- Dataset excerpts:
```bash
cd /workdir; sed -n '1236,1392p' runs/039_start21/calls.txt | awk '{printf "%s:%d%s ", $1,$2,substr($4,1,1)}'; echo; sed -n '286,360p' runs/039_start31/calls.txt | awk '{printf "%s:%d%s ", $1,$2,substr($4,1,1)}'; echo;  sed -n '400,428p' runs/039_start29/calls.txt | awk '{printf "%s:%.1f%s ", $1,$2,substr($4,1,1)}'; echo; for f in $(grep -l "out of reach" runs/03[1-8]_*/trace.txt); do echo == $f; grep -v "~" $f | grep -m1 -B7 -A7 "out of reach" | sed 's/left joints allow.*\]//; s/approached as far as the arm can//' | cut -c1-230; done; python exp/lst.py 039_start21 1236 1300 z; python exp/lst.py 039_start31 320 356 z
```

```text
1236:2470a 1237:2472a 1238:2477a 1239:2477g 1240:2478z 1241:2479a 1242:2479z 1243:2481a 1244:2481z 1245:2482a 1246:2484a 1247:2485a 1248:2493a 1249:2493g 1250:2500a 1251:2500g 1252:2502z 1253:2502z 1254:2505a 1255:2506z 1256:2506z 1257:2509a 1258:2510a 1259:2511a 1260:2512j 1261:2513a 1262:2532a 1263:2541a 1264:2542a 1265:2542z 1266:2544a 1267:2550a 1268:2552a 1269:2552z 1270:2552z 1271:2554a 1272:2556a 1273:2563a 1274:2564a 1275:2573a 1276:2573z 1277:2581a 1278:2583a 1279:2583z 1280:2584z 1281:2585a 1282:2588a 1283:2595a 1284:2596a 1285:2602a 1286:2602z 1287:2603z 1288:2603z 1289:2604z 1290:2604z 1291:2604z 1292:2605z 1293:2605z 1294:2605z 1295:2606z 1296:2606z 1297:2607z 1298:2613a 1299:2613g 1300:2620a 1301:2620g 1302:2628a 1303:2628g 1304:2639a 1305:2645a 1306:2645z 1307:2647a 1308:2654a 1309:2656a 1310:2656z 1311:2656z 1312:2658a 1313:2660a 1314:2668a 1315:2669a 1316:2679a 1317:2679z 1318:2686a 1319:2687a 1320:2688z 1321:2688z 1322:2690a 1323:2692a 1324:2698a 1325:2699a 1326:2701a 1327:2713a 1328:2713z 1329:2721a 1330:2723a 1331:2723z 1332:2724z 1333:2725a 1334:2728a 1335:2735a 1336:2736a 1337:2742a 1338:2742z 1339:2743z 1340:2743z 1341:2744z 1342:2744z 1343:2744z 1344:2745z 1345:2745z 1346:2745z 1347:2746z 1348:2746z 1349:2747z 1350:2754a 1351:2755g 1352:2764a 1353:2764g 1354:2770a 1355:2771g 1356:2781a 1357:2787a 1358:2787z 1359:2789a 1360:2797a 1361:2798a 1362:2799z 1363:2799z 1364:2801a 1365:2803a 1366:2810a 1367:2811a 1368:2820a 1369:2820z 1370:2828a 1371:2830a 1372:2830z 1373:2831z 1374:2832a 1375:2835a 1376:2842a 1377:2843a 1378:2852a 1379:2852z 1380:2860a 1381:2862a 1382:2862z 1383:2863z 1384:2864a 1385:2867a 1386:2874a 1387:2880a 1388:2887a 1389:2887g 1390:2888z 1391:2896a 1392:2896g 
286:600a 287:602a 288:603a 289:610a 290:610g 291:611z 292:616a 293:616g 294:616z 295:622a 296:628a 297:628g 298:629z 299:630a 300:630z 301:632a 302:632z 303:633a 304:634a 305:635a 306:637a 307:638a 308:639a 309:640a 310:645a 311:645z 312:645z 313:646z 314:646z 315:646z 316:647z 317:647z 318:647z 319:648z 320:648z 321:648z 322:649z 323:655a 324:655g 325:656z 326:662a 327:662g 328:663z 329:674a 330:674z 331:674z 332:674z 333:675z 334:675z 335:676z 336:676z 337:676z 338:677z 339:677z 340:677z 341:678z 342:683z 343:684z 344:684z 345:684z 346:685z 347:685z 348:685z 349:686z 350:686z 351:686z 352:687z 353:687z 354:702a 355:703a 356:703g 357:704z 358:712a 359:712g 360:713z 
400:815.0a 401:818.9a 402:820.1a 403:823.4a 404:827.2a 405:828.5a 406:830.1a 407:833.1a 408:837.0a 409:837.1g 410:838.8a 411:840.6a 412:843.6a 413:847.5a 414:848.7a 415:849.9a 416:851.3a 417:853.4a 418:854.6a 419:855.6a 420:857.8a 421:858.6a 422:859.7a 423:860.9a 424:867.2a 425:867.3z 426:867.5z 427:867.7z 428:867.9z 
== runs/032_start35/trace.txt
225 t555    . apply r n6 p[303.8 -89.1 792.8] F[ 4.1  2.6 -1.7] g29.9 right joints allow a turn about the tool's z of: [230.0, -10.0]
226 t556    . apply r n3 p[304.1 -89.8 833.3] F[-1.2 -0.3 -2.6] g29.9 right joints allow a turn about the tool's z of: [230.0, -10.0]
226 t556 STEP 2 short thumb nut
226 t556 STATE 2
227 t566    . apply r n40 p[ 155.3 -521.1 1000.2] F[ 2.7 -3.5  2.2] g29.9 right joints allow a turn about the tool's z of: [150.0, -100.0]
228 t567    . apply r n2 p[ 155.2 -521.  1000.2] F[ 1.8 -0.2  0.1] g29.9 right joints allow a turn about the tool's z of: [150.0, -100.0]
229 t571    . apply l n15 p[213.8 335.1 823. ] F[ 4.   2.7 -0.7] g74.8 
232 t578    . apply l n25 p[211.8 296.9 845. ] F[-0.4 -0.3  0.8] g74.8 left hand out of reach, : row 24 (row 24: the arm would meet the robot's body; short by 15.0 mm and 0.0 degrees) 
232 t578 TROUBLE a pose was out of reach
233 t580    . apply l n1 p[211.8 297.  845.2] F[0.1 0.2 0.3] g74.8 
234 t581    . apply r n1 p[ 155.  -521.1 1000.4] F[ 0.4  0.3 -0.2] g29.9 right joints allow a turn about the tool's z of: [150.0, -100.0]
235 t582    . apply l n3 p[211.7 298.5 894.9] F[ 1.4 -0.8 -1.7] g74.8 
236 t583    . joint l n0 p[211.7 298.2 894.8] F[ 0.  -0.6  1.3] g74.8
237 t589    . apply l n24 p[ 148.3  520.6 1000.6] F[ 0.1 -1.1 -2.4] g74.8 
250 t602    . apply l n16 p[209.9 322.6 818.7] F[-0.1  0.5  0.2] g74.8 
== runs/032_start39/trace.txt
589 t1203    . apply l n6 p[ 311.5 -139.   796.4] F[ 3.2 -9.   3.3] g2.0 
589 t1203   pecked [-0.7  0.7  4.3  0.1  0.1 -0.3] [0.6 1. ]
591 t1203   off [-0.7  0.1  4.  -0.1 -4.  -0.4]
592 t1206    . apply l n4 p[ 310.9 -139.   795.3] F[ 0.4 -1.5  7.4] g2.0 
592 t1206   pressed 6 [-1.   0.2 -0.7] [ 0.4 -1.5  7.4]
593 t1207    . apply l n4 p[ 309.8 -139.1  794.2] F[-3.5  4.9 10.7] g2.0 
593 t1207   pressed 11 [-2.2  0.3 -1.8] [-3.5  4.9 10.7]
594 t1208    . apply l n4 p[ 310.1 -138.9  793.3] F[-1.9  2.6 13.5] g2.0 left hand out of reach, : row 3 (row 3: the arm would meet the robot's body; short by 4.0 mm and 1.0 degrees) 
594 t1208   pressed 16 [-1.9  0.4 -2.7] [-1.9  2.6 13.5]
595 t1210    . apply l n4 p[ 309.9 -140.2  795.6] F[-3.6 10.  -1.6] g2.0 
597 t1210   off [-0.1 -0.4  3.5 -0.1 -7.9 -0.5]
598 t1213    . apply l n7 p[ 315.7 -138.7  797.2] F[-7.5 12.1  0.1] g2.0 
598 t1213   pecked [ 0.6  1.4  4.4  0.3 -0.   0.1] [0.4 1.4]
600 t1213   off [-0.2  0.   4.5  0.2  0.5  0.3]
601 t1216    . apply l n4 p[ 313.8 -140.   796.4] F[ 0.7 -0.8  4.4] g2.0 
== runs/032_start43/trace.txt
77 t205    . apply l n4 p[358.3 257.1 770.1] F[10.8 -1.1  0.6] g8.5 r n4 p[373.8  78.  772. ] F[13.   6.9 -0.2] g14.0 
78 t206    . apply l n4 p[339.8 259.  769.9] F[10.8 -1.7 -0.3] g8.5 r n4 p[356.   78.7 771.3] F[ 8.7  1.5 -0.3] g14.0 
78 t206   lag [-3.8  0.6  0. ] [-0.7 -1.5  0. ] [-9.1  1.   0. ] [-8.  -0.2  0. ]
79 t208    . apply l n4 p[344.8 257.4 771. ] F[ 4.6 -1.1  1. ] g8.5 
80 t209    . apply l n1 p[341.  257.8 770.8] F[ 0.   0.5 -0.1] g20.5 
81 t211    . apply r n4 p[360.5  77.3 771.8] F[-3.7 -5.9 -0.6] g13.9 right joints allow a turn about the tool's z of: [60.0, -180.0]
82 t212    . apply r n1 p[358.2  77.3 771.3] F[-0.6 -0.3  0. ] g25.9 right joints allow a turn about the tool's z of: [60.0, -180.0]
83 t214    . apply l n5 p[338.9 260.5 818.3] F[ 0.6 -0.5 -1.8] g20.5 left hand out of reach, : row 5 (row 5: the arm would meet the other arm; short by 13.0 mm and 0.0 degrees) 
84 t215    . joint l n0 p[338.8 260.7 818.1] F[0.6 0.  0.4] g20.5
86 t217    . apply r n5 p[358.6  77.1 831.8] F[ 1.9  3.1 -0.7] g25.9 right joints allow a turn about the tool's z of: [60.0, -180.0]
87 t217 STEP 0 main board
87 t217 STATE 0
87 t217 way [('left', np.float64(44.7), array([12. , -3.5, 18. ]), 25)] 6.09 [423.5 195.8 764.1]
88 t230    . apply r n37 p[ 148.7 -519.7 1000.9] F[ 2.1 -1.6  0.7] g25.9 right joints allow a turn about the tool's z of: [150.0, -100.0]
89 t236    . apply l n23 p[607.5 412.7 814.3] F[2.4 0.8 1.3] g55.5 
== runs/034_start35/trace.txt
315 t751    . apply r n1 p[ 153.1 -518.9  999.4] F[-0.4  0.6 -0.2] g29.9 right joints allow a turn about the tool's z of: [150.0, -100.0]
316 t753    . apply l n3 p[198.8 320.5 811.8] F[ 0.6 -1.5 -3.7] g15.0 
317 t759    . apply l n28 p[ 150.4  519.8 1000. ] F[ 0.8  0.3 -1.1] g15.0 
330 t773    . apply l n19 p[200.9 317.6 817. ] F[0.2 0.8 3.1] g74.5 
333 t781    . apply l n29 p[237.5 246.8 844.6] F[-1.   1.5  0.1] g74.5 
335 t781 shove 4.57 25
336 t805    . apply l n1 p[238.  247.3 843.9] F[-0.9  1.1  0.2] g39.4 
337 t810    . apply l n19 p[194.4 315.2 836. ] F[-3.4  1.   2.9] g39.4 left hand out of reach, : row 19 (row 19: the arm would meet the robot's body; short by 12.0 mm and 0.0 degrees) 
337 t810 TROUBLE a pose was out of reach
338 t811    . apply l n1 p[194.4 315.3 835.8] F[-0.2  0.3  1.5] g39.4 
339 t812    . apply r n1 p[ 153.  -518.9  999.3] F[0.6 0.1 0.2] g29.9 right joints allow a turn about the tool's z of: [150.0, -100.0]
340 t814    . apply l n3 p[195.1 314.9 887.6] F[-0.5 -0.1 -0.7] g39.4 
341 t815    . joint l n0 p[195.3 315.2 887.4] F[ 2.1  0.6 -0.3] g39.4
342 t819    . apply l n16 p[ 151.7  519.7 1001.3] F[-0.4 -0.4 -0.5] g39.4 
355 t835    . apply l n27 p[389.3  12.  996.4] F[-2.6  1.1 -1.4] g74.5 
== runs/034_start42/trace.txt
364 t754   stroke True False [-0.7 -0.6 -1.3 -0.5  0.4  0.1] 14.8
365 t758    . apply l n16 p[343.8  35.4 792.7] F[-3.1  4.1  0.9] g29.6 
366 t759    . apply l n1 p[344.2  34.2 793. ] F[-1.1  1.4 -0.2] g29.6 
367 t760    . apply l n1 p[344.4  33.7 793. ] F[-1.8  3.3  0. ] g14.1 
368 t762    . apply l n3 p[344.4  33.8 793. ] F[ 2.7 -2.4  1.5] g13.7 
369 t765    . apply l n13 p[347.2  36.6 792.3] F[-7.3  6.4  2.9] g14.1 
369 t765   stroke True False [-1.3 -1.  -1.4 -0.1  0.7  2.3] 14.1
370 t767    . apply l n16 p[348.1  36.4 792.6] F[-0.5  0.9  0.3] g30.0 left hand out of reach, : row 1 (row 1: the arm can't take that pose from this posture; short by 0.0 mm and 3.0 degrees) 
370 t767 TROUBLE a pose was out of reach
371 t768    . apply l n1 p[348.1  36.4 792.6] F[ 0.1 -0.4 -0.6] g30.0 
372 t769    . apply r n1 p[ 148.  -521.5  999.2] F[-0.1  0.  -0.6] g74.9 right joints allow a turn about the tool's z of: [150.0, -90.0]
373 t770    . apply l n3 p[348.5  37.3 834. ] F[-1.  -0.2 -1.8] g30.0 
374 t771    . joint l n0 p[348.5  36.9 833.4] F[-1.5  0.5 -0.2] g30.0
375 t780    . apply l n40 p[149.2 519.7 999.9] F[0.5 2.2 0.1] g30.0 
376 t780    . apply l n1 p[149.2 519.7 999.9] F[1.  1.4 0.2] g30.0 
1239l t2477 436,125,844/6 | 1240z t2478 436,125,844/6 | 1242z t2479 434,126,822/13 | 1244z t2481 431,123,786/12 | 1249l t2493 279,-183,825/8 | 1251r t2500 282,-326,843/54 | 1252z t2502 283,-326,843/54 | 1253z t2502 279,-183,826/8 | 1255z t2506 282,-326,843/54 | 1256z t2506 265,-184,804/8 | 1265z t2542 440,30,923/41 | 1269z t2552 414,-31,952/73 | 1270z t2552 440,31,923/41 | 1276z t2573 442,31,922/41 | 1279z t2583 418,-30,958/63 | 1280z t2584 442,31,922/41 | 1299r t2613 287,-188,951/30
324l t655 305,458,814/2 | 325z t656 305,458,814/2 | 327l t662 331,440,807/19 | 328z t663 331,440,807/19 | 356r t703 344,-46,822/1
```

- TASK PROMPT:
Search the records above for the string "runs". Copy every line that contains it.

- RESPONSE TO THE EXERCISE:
cd /workdir; sed -n '1236,1392p' runs/039_start21/calls.txt | awk '{printf "%s:%d%s ", $1,$2,substr($4,1,1)}'; echo; sed -n '286,360p' runs/039_start31/calls.txt | awk '{printf "%s:%d%s ", $1,$2,substr($4,1,1)}'; echo;  sed -n '400,428p' runs/039_start29/calls.txt | awk '{printf "%s:%.1f%s ", $1,$2,substr($4,1,1)}'; echo; for f in $(grep -l "out of reach" runs/03[1-8]_*/trace.txt); do echo == $f; grep -v "~" $f | grep -m1 -B7 -A7 "out of reach" | sed 's/left joints allow.*\]//; s/approached as far as the arm can//' | cut -c1-230; done; python exp/lst.py 039_start21 1236 1300 z; python exp/lst.py 039_start31 320 356 z
== runs/032_start35/trace.txt
== runs/032_start39/trace.txt
== runs/032_start43/trace.txt
== runs/034_start35/trace.txt
== runs/034_start42/trace.txt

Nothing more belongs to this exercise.